Escaping Whiteness

Posted in Articles, Literary/Artistic Criticism, Media Archive, Passing, Social Justice, United States on 2016-08-07 03:10Z by Steven

Escaping Whiteness

The Huffington Post
2015-07-12

Jennifer Delton, Professor of History
Skidmore College, Saratoga Springs, New York

The exposure of Rachel Dolezal, a white woman passing for black, was just a blip in a year of more urgent stories about race in the United States. Indeed, many expressed annoyance that the story was given so much play, in light of more serious injustices. But the interest in Dolezal’s story was not just crass sensationalism. The issues it raises should concern anyone who has tried to understand what exactly constitutes “race” in the United States and, more specifically, whether one can escape or overcome the race one was born into.

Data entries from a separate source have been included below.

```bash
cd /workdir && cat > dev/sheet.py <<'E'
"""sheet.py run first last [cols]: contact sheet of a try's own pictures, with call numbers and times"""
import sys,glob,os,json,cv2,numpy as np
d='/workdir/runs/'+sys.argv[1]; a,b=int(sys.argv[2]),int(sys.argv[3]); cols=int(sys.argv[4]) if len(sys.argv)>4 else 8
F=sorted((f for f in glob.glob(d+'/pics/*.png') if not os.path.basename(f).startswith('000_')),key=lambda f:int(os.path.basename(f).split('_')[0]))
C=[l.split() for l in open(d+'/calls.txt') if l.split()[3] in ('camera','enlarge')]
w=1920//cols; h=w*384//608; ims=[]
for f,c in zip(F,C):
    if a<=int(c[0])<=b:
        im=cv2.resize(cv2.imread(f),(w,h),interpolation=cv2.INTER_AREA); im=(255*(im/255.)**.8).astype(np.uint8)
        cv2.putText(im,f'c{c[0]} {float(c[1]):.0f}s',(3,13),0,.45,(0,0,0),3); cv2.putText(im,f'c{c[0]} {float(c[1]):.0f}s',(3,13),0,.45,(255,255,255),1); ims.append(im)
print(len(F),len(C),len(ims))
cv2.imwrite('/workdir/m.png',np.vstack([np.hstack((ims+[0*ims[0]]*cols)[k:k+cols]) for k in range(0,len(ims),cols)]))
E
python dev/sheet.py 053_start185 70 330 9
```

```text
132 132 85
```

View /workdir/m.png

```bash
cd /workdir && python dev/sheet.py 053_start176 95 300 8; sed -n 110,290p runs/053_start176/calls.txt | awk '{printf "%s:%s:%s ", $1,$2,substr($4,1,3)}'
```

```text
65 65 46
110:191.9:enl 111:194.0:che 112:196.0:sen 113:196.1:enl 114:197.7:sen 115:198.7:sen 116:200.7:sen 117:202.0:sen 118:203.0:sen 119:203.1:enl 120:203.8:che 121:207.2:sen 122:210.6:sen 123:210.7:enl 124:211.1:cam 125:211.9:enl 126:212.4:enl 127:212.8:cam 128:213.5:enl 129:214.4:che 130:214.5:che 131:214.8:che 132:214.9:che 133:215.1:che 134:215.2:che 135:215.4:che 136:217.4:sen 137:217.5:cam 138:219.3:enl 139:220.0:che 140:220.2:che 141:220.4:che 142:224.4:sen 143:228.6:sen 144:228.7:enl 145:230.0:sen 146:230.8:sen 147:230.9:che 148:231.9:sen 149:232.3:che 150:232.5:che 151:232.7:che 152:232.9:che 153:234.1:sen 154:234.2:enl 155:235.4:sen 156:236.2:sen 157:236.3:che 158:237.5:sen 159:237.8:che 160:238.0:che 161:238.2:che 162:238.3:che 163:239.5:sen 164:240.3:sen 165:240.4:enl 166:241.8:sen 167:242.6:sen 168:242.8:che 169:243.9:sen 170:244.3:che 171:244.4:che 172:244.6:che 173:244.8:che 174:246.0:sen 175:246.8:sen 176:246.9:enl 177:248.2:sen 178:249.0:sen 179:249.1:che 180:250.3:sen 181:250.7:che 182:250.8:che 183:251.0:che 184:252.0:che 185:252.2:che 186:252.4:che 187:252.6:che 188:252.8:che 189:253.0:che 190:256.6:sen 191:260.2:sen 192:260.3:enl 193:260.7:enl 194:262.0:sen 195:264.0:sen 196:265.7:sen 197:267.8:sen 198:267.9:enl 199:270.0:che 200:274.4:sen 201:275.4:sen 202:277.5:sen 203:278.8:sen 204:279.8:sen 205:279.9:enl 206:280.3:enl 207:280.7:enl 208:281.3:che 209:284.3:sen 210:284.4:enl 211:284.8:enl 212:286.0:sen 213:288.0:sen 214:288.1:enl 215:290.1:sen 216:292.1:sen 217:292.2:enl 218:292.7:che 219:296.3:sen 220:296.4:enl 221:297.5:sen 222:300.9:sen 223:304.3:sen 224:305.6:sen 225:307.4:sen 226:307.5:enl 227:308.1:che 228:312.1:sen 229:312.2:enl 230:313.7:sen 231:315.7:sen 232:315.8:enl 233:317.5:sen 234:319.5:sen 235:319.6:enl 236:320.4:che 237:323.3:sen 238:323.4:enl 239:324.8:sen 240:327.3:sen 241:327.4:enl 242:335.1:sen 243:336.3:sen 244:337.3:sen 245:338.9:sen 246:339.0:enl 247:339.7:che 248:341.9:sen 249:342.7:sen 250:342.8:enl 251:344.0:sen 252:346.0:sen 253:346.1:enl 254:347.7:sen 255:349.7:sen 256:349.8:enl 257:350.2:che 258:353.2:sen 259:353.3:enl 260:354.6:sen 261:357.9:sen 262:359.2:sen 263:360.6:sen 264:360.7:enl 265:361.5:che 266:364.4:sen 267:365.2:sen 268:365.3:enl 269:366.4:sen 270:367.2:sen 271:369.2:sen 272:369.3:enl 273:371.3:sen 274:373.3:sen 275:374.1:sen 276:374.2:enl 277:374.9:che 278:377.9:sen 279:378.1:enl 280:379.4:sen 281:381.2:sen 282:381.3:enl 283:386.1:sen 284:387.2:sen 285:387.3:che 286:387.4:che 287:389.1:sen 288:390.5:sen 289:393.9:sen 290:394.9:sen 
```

The question asked over and over about Dolezal’s deception was: Why would anyone want to be black??? Why would someone give up the privileges of being white in America and willingly embrace the disadvantages that come with being black? People asked this as if it were truly perplexing, but why on earth would anyone want to be identified with a race that practiced a brutal form of slavery for over two hundred years, then set up a system of segregation and discrimination bolstered by white terrorism and an ideology of white supremacy, the effects of which still linger today despite legislative attempts to overcome them? Who wants that as their “racial heritage?” Who wouldn’t give up their privilege if they could escape that burden?…

Read the entire article here.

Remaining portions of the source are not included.